Fig. 77.—Water-tiger, the
larva of the predaceous
water-beetle, Dyticus sp.
(From specimen.)

Some of the stingless Hymenoptera are not parasites, but are gall-producers. The female with its piercing ovipositor lays an egg in the soft tissue of a leaf or stem, and after the larva hatches the gall rapidly forms. The larval insect lies in the plant-tissue, having for food the sap which comes to the rapidly growing gall. It pupates in the gall, and when adult eats its way out.

Fig. 78.—The plum curculio,
Conotrachelus nenuphar, a
beetle very injurious to plums.
(Photograph by M. V. Slingerland.)

The ants, bees, and wasps are called the stinging Hymenoptera, although the ants we have in North America have their sting so reduced as to be no longer usable.
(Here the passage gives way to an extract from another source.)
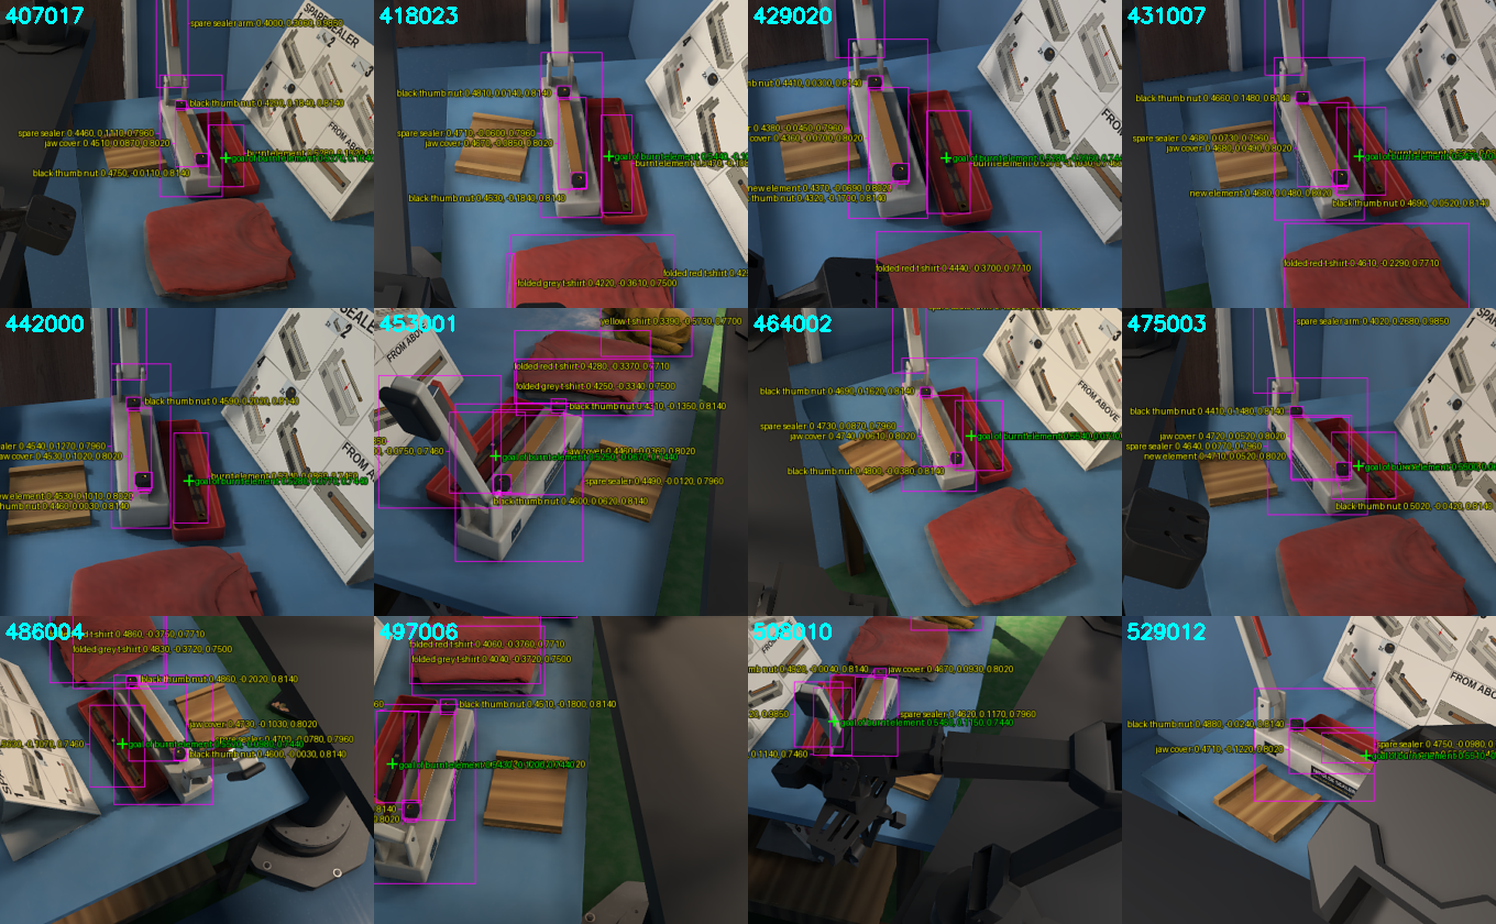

Among these Hymenoptera are the social or communal insects, viz., all the ants, the bumblebees and honey-bee, and the few social wasps, as the yellow-jacket and black hornet. There are many more species of non-social or solitary bees and wasps than social ones, and their habits and instincts are nearly as remarkable.

Fig. 79.—The currant-stem girdler, Janus integer, a Hymenopteron at work girdling a stem after having deposited an egg in the stem half an inch lower down. (Photograph by M. V. Slingerland.)